Everyone in the business knows how to get words on a page; the real art of publishing is getting people to engage with those words. If you want any hints on how to do this well, take a look at Harlequin, O’Reilly and Tor.

Pirates and Formats

I won’t say too much about piracy and Digital Rights Management, except this: we need a standard format for ebooks, otherwise readers will get very annoyed when they can’t move their books from one device to another. And if you are considering Digital Rights Management to help stop piracy, please follow Brian O’Leary’s research on the topic. He has actual data about sales and piracy, and every publisher should be forced to read it. Conclusions thus far: DRM doesn’t stop piracy; and maybe you don’t want it to.

Where Are We Headed?

So with all this, where are we?
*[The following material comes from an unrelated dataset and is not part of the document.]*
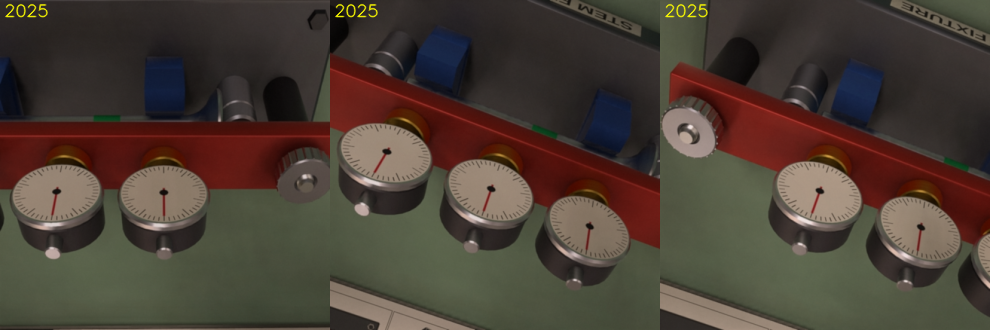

Well, here are my predictions:

  • Thin margins will get thinner, and publishing houses will get leaner.
  • More digital and paper book sales will be split 50-50 by … oh … 2016.
  • There will be more consolidation at the top, and a proliferation of small publishing houses at the bottom of the pyramid.
  • Self/independent-publishing will explode.
  • More people than ever will be writing books, but fewer people than ever will be reading books.
  • Publishers who continue to think of retailers as their main clients will suffer and die.
  • Publishers who spend their time asking what readers want (not just what kind of books) will survive and thrive.
  • There will be fewer well-paid writers at the top.
  • There will be more poorly-paid writers everywhere else.
  • There will be a great golden age of wonderful writing and reading.